Replaces these forms:

` wordname  =  ['] wordname compile
` wordname  =  ['] wordname execute
." .macro "-  
Parse until " and display the string. If compiling, lay down the code to display the string.
TRUE .word -f  
Return -1
FALSE .word -f  
Return 0
if .compiler C: -a R: f-  
Start a conditional. Execute if flag is TRUE
;then .compiler C: a-  
Same as ;; then
= .word nn-f  
Check for equality
> .word nn-f  
Check for greater than
< .word nn-f  
Check for less than
<> .word nn-f  
Check for inequality
forget .word "-  
Parse a word name, and remove that word and all words defined after it from memory

Section 7: Block Editor


Retro ships with a small block editor. This is based on a series of earlier editors, and has a few nice features:

  • Blocks are stored in the image
  • External tools allow extracting and moving blocks to a new image
  • All editing words are vectors allowing more control over the editor

To load it:

./retro --with library/standard/editor.retro --with library/standard/extend.retro
Line and column numbers start at 0

The Words

Usage Description
# s Select a new block
p Previous block
n Next block
# i .. Insert .. into line
# #2 ia .. Insert .. into line [#2] starting at column [#]
x Erase the current block
# d Erase the specified line
v Display the current block
e Evaluate Block
new Erase all blocks

Section 8: Retrospect


Retrospect is a debugging aid.
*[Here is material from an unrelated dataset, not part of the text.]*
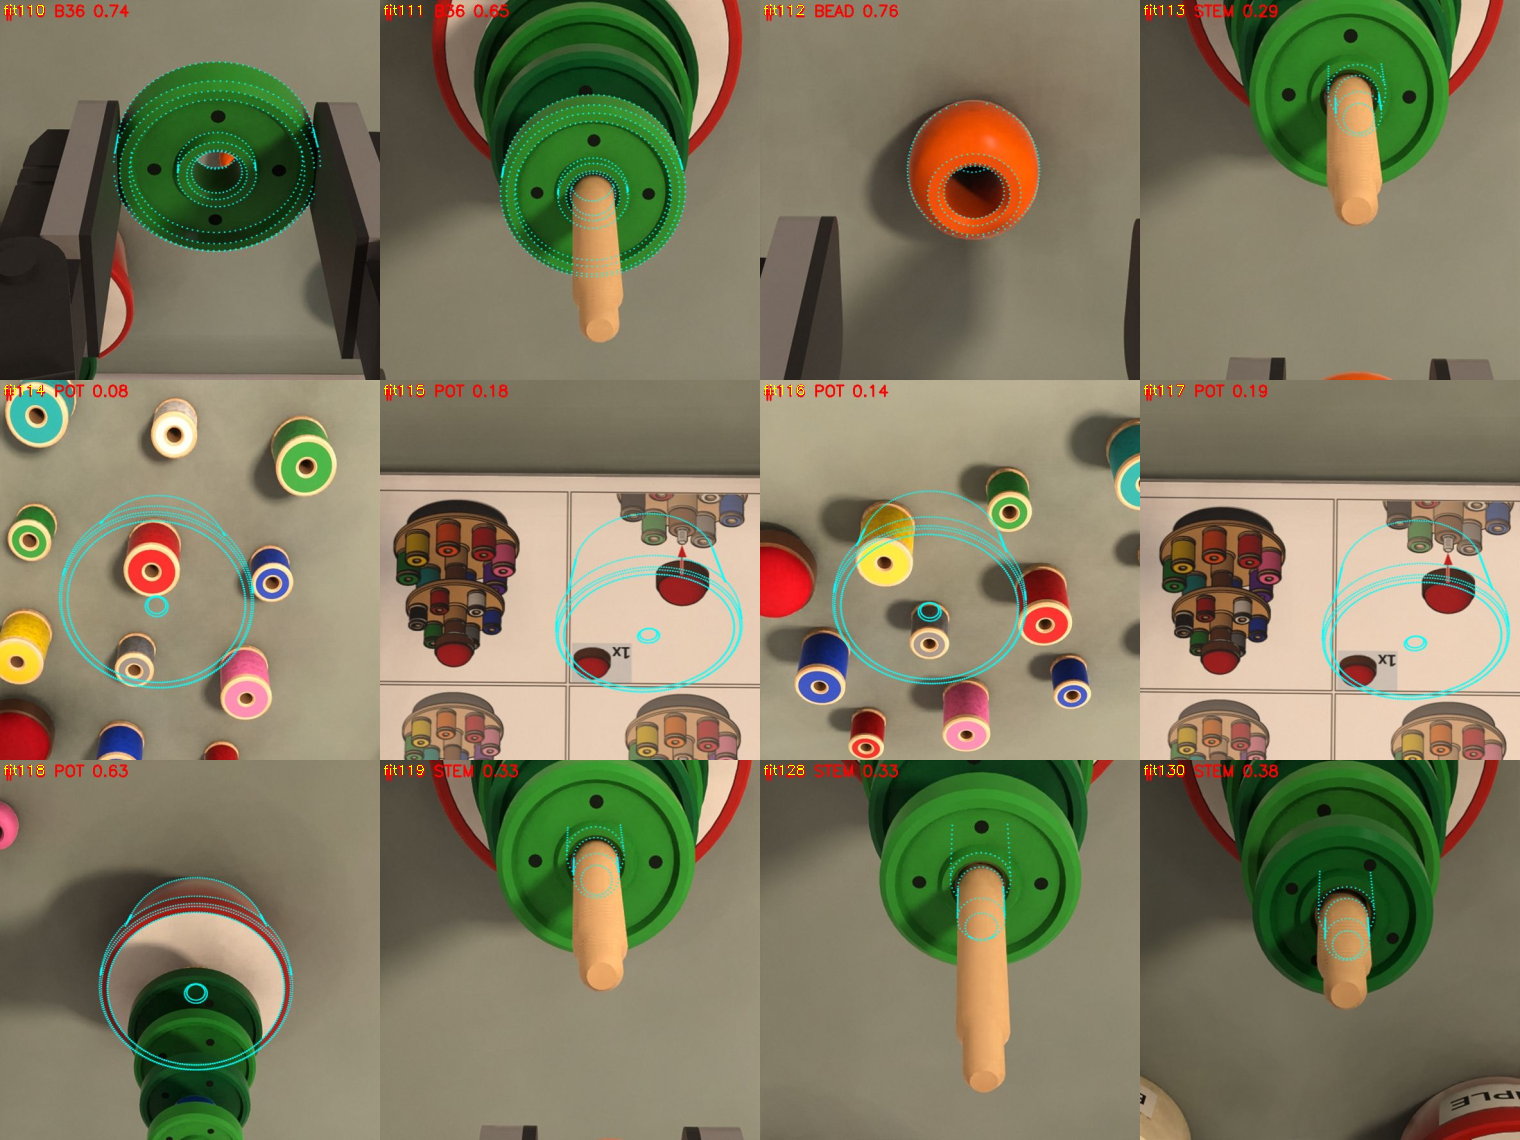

It provides a decompiler, memory dumper, and other tools that may prove useful in better understanding your code and the compiler.

To load it:

./retro --with library/standard/retrospect.retro --with library/standard/extend.retro

Retrospect requires the extend.retro package to be loaded before it will work.

The Words

Name Class Data Stack Address Stack
dump .word an-  
Dump n values from the memory location starting at a
show .word an-  
Decompile n instructions starting at address a
see .word "-  
Decompile a word back to source. Parses for a word name, then attempts to detect the end of the word. May display the dictionary header for the following word as well.